While Lewis Hamilton further enhanced his championship credentials with a crushing victory in Sunday's Singapore Grand Prix, cracks began to appear in Sebastian Vettel's relationship with Ferrari. Rob Watts takes a look at the growing strain between Vettel and the Scuderia.
Hamilton's Singapore win, his seventh this year, was for many reasons one of the most significant of 2018. Ferrari arrived in the Lion City expecting to challenge for victory, and could easily have been labelled as favourites given Mercedes' troubles here in recent years.
But once again, the Silver Arrows more than maximised their package, allowing Hamilton to deliver the perfect pole lap and providing him the opportunity to control the race - which he did with devastating consequences for Vettel's title hopes.
In fact, although that mesmerising pole lap was crucial to Hamilton's success this weekend, Vettel had already been on the back foot entering qualifying due to an ill-timed error in Friday's second practice session.
A brush with the wall seemed innocuous enough at the time, but it lost Vettel crucial track time in the weekend's most representative practice session, held in conditions close to those the teams would experience during qualifying.
Vettel recovered to go quickest in FP3, but his lost track time a day earlier likely played a significant part in his failure to qualify alongside Hamilton on the front row.
As has been seen in recent Singapore Grands Prix, anything can happen during the race and Ferrari would have been confident of making up that deficit and taking the fight to Hamilton once more.
An early pass on Max Verstappen seemingly put Vettel back in position to do just that, but Ferrari's decision to go for the undercut on Hamilton proved to be their undoing.

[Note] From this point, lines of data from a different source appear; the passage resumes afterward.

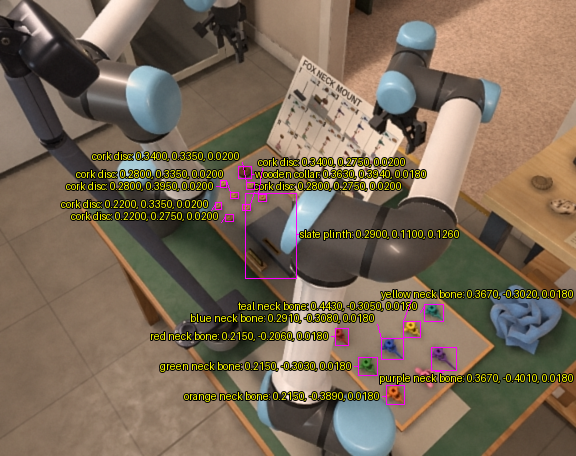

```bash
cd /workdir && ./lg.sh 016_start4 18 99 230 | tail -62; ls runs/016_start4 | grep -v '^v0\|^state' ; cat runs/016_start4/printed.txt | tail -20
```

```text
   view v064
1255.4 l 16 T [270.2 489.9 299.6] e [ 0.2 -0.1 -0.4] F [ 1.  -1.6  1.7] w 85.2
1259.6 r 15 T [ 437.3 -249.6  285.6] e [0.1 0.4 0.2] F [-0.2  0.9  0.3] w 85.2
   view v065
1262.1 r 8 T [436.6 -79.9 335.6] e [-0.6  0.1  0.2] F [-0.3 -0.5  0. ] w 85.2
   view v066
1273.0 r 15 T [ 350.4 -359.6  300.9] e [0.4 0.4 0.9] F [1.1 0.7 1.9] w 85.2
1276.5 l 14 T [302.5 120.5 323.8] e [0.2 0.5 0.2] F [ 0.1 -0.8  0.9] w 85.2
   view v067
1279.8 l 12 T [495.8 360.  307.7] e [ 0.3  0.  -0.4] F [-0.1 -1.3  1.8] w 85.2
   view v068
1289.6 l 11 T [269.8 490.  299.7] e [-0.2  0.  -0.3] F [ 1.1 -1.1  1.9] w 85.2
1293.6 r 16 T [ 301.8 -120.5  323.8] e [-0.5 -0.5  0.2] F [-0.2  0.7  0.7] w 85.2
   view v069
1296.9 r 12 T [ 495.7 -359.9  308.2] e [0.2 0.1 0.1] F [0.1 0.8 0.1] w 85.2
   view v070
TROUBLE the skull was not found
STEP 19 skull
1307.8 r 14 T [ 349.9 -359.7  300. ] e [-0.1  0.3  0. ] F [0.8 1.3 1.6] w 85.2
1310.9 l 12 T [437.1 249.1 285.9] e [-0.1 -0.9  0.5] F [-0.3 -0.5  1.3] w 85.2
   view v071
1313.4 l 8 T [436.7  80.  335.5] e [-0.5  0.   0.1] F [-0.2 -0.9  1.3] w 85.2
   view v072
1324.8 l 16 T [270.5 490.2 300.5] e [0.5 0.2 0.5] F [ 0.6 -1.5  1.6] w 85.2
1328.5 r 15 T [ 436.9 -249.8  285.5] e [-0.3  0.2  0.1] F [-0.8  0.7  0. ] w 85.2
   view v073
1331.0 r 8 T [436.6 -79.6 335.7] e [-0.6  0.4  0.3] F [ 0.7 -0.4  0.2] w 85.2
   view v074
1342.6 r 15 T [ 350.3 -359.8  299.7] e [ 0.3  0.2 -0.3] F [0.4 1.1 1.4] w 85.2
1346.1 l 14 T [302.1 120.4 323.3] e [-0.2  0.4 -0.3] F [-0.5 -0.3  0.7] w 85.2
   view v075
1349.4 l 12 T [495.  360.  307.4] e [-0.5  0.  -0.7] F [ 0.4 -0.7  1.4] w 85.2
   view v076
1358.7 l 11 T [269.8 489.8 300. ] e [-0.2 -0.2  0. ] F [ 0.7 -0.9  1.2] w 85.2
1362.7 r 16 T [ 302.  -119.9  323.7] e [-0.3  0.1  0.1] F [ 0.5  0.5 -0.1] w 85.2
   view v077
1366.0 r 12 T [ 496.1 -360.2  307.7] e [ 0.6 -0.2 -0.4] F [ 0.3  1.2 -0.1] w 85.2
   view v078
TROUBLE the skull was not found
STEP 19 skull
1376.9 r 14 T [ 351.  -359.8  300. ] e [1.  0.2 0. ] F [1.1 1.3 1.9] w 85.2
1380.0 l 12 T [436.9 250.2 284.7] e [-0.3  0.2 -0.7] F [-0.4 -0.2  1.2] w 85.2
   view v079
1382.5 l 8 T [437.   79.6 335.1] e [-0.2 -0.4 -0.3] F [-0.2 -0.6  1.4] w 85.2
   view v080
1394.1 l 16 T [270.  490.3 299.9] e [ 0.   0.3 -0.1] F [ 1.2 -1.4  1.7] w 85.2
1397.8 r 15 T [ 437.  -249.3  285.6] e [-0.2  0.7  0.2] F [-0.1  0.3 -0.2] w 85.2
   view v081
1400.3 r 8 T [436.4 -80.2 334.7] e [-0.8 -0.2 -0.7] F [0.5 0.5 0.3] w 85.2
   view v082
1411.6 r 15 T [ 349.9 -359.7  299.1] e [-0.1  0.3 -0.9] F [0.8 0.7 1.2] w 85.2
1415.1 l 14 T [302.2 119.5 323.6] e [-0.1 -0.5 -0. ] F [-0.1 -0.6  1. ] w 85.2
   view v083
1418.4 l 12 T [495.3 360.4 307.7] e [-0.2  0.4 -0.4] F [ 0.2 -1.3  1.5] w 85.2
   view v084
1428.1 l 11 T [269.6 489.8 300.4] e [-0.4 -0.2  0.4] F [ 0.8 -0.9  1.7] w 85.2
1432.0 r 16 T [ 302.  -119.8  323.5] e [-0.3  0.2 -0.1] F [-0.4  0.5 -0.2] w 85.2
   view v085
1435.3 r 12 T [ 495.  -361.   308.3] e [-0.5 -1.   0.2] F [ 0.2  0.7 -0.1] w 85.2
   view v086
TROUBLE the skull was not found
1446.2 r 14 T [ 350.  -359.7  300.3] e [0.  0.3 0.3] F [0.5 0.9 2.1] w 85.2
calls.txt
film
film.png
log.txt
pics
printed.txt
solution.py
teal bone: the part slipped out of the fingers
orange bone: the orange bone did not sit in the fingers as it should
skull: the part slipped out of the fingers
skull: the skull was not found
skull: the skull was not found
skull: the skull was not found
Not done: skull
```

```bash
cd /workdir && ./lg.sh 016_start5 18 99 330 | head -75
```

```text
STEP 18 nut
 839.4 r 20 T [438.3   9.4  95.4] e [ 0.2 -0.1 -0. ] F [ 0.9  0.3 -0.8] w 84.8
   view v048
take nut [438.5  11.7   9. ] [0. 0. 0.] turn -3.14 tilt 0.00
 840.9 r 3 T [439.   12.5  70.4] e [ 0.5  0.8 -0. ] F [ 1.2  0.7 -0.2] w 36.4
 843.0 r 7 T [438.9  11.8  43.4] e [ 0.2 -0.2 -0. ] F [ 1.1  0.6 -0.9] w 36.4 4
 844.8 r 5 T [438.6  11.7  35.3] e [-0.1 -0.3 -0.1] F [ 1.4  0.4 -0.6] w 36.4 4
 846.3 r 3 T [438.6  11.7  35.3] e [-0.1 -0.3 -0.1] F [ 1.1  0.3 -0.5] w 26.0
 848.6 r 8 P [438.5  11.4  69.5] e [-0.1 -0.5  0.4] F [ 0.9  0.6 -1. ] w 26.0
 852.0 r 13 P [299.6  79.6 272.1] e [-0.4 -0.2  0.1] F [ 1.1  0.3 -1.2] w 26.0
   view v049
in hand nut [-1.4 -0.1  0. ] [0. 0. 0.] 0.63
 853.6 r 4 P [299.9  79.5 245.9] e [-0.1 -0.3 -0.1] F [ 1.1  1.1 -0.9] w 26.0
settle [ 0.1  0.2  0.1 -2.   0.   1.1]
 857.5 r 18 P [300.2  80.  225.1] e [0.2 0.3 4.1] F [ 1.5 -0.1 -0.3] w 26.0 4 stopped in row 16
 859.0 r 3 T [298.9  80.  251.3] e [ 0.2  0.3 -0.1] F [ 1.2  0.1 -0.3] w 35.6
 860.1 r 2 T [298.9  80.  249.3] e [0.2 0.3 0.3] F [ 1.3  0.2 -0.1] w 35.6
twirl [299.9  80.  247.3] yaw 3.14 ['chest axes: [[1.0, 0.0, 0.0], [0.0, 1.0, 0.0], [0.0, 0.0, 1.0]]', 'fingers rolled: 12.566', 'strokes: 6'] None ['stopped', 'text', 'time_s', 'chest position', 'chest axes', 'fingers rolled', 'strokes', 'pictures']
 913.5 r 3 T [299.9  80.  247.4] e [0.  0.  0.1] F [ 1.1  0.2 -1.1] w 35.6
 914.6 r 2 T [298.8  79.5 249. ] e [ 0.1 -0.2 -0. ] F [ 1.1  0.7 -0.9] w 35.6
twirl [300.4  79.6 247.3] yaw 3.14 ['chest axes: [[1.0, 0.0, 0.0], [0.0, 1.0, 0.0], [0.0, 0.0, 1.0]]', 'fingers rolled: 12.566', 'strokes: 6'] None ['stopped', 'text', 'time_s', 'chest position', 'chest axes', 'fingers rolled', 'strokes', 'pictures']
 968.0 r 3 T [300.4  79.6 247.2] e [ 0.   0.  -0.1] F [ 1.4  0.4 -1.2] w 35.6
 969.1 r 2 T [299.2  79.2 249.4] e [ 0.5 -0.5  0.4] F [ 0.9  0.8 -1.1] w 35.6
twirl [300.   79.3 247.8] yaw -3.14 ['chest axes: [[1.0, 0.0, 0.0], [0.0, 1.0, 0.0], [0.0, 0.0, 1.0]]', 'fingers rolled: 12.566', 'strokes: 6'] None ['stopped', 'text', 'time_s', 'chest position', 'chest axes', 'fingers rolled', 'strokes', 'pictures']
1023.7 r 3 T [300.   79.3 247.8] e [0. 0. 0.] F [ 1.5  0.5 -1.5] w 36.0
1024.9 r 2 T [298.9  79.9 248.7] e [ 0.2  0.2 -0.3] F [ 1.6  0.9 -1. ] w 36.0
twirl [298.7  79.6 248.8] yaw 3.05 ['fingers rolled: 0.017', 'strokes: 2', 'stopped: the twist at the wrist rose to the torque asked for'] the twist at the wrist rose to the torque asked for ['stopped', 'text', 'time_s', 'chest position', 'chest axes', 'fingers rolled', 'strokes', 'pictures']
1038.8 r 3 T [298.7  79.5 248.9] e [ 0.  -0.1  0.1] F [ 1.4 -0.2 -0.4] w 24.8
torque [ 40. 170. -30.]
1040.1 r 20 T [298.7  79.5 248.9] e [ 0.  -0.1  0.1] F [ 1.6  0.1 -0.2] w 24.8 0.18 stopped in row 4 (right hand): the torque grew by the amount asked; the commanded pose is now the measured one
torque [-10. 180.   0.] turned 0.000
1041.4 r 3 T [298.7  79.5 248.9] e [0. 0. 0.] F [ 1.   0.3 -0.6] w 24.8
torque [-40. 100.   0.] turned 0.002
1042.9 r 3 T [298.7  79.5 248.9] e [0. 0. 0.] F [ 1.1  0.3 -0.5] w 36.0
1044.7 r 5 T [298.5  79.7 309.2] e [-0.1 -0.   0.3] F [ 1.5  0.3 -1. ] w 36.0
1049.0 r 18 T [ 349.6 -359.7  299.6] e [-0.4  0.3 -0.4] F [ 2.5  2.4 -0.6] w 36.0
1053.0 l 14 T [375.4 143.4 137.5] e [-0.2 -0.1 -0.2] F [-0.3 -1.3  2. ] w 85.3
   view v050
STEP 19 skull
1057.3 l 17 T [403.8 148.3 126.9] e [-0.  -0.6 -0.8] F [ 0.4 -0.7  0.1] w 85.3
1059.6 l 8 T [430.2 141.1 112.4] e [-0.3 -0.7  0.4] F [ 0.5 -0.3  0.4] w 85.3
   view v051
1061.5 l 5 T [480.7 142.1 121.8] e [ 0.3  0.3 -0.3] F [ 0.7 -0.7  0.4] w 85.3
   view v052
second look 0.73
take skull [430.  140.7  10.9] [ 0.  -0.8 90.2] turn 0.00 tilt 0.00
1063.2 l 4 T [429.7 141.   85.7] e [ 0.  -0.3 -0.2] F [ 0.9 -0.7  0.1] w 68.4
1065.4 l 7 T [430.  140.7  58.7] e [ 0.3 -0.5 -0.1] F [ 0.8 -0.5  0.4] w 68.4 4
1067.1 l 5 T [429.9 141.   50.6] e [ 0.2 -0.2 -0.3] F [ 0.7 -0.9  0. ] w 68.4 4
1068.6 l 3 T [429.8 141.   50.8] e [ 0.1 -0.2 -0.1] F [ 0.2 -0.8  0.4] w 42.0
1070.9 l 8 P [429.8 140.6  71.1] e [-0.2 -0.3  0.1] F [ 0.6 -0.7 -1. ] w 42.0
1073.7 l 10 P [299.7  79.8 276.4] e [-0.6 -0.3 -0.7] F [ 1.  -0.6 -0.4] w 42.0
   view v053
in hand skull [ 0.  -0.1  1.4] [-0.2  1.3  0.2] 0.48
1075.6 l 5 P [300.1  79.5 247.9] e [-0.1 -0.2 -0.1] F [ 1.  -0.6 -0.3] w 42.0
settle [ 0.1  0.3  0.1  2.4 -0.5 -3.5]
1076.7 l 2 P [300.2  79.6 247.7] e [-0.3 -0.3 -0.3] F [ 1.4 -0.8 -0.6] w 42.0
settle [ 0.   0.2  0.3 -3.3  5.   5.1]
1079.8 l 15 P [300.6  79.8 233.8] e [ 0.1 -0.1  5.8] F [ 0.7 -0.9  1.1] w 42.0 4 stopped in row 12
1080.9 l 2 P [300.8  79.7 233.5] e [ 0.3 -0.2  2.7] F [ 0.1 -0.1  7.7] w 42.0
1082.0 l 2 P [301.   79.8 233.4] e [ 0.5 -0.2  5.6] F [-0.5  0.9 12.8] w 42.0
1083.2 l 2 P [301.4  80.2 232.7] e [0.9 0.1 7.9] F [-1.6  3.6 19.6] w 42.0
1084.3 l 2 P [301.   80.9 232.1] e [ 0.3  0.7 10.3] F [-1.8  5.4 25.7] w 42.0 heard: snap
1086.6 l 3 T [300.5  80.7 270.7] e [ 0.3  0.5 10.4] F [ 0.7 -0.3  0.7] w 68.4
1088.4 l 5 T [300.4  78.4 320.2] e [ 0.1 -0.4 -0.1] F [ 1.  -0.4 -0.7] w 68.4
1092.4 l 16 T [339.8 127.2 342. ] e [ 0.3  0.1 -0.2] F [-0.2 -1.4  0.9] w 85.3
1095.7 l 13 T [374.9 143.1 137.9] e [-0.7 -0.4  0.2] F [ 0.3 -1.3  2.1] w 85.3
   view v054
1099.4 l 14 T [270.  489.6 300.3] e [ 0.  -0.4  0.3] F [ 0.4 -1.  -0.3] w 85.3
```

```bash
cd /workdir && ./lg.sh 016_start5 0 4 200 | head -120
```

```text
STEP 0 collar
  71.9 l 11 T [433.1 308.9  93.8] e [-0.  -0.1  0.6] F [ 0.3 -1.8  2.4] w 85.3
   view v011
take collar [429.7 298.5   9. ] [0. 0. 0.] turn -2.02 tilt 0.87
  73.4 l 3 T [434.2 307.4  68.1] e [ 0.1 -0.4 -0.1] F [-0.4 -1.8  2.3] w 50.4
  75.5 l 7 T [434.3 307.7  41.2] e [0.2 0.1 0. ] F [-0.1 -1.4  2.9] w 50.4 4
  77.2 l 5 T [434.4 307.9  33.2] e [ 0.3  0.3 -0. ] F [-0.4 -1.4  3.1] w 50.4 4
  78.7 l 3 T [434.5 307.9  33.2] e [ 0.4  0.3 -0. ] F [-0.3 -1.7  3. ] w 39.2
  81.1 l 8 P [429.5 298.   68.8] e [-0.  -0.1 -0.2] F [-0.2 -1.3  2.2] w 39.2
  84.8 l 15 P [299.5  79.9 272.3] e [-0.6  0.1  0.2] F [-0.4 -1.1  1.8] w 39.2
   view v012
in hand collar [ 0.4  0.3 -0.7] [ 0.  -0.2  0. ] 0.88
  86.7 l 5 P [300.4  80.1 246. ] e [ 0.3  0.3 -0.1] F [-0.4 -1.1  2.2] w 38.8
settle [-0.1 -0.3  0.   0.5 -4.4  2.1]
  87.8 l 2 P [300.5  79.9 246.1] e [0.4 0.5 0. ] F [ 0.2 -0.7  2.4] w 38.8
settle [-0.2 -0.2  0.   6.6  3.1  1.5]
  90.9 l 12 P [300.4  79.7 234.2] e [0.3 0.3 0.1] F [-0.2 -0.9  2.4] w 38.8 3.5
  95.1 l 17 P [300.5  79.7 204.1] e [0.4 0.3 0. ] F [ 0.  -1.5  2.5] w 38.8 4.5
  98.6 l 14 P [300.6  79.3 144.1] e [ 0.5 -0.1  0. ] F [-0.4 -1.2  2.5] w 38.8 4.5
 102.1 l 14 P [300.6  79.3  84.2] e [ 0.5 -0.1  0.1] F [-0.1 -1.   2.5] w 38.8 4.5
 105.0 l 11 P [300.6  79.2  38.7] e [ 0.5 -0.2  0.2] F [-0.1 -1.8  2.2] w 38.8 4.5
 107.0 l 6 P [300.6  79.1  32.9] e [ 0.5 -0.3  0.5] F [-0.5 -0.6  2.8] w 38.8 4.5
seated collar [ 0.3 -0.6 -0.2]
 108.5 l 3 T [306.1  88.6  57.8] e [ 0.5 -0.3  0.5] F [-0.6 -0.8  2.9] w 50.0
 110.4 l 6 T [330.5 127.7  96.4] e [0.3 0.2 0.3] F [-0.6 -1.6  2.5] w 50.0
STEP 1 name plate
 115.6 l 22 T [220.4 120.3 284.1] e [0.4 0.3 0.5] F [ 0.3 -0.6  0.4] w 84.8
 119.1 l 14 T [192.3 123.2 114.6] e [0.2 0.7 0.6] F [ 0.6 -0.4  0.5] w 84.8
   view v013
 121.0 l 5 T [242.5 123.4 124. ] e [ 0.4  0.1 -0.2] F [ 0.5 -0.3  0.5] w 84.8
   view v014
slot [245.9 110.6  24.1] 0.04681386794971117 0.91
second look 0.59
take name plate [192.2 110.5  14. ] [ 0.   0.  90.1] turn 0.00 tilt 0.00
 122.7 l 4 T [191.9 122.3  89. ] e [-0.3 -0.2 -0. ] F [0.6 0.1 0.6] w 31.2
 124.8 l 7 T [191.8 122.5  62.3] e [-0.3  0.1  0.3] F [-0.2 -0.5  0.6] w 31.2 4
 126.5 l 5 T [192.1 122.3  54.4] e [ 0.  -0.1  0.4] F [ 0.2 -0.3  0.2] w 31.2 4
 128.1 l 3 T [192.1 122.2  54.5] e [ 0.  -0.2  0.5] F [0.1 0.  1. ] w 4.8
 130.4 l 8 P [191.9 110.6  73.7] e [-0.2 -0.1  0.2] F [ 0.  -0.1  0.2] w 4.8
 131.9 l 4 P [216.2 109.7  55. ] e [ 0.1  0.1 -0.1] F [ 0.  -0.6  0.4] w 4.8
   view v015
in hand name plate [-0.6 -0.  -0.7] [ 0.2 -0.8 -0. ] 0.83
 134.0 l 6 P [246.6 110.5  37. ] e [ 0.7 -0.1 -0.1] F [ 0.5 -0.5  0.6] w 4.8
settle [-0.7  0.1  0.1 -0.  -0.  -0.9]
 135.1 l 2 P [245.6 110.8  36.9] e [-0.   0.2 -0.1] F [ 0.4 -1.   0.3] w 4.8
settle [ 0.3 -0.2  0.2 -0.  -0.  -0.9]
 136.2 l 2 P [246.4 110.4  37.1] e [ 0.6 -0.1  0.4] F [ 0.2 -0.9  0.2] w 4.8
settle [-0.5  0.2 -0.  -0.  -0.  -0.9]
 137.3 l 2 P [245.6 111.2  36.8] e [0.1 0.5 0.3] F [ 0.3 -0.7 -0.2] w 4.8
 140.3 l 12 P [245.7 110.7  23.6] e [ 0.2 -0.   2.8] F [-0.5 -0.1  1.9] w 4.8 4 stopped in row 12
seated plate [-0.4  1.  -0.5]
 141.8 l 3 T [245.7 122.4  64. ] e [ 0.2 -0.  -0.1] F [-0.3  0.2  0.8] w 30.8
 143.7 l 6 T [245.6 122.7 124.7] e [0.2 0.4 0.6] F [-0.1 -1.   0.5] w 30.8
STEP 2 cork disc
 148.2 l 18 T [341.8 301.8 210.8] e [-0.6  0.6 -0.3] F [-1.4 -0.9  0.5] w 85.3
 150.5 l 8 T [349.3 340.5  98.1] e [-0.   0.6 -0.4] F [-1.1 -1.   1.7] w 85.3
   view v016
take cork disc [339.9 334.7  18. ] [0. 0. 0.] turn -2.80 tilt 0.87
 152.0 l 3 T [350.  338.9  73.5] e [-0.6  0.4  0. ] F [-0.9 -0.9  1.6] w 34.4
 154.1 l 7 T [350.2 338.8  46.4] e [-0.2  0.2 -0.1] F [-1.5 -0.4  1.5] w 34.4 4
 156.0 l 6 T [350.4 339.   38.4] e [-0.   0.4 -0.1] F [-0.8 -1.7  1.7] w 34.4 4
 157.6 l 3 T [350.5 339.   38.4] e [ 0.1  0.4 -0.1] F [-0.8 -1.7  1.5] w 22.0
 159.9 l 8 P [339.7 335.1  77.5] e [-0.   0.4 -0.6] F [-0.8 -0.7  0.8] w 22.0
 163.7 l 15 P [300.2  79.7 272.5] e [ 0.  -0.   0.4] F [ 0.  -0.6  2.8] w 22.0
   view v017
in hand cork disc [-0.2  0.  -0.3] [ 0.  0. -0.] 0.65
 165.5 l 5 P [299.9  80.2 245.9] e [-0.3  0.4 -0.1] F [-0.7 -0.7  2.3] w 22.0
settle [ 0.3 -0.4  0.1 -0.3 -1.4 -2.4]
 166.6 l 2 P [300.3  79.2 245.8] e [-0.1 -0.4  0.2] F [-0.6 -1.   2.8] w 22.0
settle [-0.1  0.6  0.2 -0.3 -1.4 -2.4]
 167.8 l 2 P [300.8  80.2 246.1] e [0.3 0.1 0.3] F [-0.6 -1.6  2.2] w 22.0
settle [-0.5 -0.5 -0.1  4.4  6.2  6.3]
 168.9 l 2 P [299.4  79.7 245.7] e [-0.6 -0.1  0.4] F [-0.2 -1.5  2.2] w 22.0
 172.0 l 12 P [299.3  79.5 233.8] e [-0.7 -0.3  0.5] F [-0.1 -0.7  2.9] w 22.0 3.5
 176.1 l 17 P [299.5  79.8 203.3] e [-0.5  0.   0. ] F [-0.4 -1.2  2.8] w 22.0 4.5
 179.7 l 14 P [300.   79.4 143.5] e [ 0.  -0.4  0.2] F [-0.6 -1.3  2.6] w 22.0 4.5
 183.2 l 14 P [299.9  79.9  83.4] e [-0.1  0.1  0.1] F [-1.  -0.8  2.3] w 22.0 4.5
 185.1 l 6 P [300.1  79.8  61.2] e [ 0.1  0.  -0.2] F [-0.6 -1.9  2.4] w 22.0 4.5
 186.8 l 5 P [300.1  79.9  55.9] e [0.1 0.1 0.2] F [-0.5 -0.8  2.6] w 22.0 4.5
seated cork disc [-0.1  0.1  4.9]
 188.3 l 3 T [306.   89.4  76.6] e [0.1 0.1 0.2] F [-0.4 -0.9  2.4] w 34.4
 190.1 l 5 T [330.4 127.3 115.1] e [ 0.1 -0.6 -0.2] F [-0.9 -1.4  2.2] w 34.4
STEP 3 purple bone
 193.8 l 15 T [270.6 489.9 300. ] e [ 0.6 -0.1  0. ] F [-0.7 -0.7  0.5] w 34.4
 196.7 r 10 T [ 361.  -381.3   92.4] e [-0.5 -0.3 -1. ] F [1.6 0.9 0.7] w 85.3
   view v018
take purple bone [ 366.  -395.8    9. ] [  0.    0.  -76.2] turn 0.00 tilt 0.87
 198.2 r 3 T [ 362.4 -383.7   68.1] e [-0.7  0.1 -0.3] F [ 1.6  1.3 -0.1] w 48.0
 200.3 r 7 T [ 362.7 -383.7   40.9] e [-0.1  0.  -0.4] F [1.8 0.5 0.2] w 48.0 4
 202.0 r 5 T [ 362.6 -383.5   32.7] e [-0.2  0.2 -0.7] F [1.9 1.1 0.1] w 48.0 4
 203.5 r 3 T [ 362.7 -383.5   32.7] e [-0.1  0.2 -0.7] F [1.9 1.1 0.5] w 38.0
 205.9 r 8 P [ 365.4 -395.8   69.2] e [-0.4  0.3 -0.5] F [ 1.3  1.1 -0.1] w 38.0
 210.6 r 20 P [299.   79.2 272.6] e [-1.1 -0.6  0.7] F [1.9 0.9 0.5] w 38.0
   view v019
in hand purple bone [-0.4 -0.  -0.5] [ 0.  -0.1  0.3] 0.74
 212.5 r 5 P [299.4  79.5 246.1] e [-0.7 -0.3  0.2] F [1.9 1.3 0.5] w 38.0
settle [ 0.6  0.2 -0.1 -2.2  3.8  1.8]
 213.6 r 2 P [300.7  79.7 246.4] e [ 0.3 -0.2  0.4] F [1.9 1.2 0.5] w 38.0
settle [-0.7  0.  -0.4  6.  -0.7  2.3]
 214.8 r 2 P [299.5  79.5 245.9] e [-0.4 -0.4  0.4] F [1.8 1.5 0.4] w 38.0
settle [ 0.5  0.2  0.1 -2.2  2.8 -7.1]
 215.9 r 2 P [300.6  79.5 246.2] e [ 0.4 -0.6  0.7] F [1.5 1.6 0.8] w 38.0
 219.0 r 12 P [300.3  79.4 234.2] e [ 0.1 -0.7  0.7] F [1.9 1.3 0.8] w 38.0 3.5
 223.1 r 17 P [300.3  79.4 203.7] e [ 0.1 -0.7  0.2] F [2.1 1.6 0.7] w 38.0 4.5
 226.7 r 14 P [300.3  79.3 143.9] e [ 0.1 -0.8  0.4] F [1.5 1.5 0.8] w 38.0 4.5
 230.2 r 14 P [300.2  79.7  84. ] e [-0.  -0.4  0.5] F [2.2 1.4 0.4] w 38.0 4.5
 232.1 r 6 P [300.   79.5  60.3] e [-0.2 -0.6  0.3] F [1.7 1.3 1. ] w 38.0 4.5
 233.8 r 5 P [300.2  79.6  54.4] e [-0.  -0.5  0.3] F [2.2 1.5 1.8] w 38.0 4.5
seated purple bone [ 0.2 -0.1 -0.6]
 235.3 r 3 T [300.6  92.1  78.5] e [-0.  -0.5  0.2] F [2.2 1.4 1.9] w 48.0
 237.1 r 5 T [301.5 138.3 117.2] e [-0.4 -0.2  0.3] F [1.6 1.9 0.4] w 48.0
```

It's understandable that Ferrari wanted to put the pressure on Hamilton by adopting an aggressive strategy early in the race, but the decision to switch Vettel to the ultrasoft tyre was unexpected, verging on bizarre, and left him with an uphill task for the remainder of the race.
Needing to pump in a series of quick laps to capitalise on his fresher, softer tyres, neither Vettel nor the Ferrari pit wall anticipated getting stuck behind the Force India of Sergio Perez. A frustrating few laps lost the German valuable time while Verstappen's pace in front was good enough to see him pit and re-join narrowly ahead of Vettel.
Should Ferrari have anticipated the risk of being stuck behind Perez? Switching to ultrasofts was a bold move, but relied on Vettel being able to pass and take advantage on a clear track. At a street circuit like Singapore, that was always a risky strategy.
The undercut hadn't worked, and Vettel's frustrated radio calls left us in no doubt as to his feelings on the strategy he'd been placed on.
"There is no chance, we're again too late," Vettel said. "These tyres will not make it to the end."
As it happens, they did last, but at the detriment of performance.
Vettel slipped from around 10 seconds off the lead with 15 laps remaining to almost 40 at the flag.
Verstappen, on the same soft tyre as Hamilton, was able to apply pressure as the lead pair began to lap backmarkers, but Vettel was left behind and seemed to back off altogether towards the end of the race as it became clear his Ferrari could not keep up.
Vettel defended his team after the race, but the harsh truth is that Ferrari have once again conceded ground to Mercedes and Hamilton when they had a car capable of taking the spoils.
Despite having the quickest car at several races this season - and operating at a more consistent level than during their up and down 2017 campaign - Ferrari's 11-year wait for another world drivers' championship looks set to continue.
Hamilton believes luck has played no part in his recent run of four wins from five races, but rather that he and his Mercedes team have dealt with the pressure much better than Vettel and Ferrari have at crucial moments.
It's hard to argue with him. Vettel has made several costly errors this season, notably at the Azerbaijan, French and German Grands Prix, while he has been at odds with Ferrari's strategy calls on several occasions, which implies a lack of confidence in his team.
Vettel's peaks have been as good this season as at any point during his near four years at Ferrari, but the fact of the matter is Hamilton has much fewer off days and that has once again led him to seize control of the title race heading into the final leg of another long and tiring campaign.
As another world title appears to be slipping from his grasp, Vettel's Ferrari career is in danger of heading the same way as Fernando Alonso's fruitless spell with the Scuderia. Whichever way you look at it, Ferrari's inability to consistently beat Mercedes combined with Vettel's momentary lapses of concentration have placed both on the verge of another season of failure.
With Ferrari making the bold move to employ the inexperienced Charles Leclerc next season - the team's youngest race driver since the 1960s - the pressure will only increase further on Vettel should the Monegasque driver hit the ground running and position himself as more than just an able rear gunner to Ferrari's star man.
Whatever happens between now and the end of the season, Vettel must lay down a marker for 2019, and make it clear to incoming Ferrari chief Louis Camilleri that he is very much still the man to lead the Scuderia's charge in seasons to come.
Vettel's dream of becoming a world champion with Ferrari may not be over, but there are signs that the honeymoon period he has enjoyed since joining may soon be.